Picture Twitter’s more prolific users, where they live, how they use the social network and what they do for a living.

Did you picture a farmer taking a break from tending his crops to post a tweet giving commodity traders  a sneak peek at his yield? Probably not, yet this is becoming a reality across North America; farmers and farm organizations are using Twitter to connect with customers, suppliers and even traders.

Jason Holthaus, a market analyst for commodity brokerage Country Hedging, recently told Twitter that because of the social network, “traders are getting information faster.” His insight was part of a story Twitter published on the 2012 Midwest farm belt drought, the worst the area had seen in 56 years.
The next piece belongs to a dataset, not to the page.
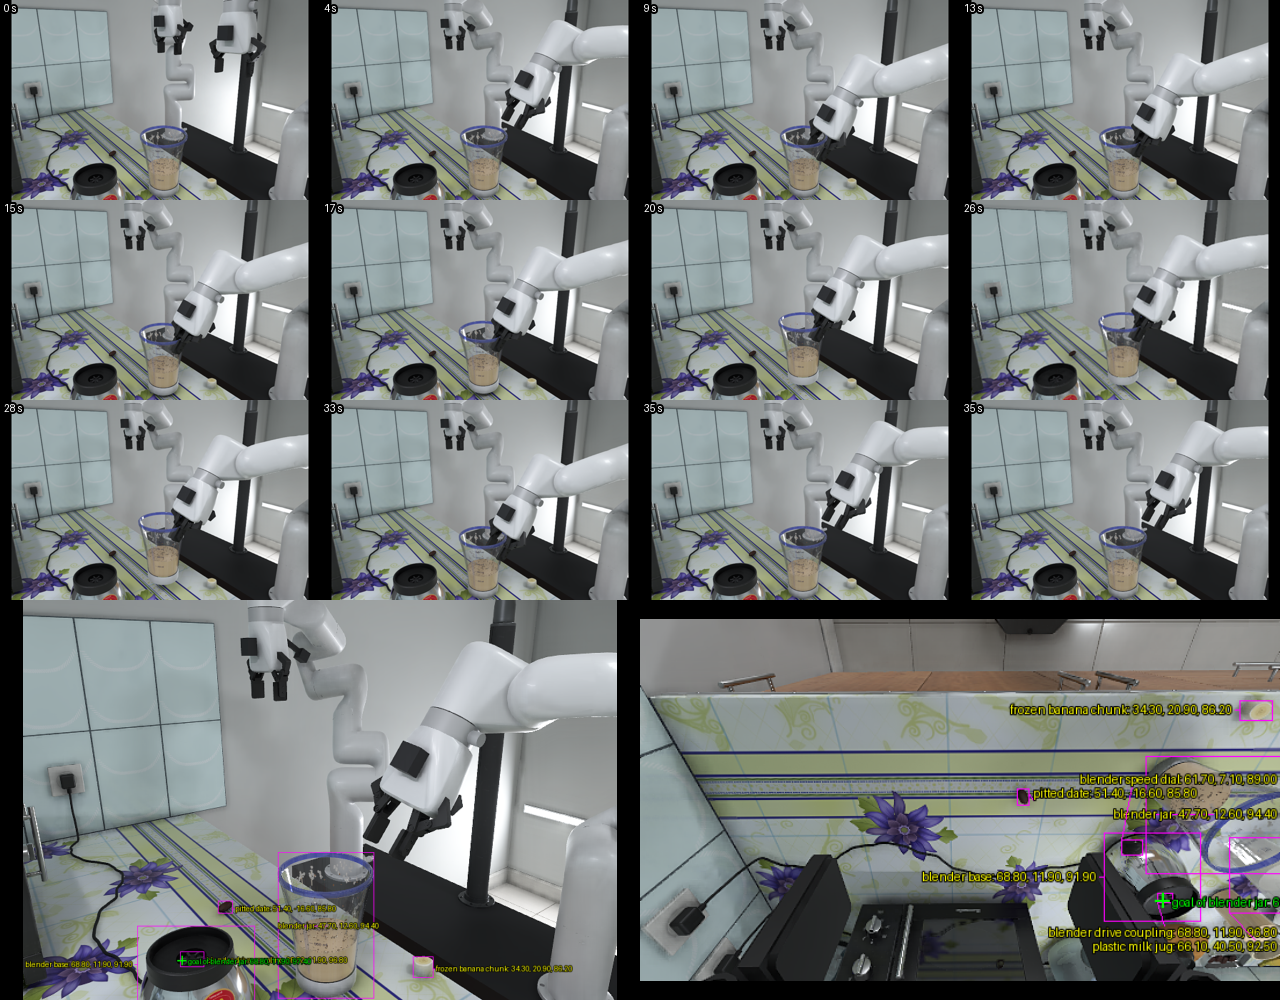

Some analysts had calculated damages, yet tweets from a farming event showed that the crop would be far worse than expected. Almost immediately, traders at the Chicago Board of Trade reacted, resulting in fluctuations in the market based solely on information coming from tweeting farmers, according to Reuters.

Farmer Wayne Black uses Twitter to share farming tips.

Farmers are also using Twitter as many others do, to communicate with and, in some cases, educate others. Wayne Black, a farmer from Ontario, Canada, tweets tips on cash crop farming, feeding, and farm politics, as seen above. Black calls himself an “Agvocate,” an advocate for agriculture and beginning farmers, in his Twitter profile description.

He connects with Twitter users like WheatPete, who is highly active in social media so long as the wheat is growing. Peter Johnson actually works for the government’s ministry of Agriculture, Food and Rural Affairs. His presence on Twitter is also helping to bridge the gap between farmers, traders, and consumers.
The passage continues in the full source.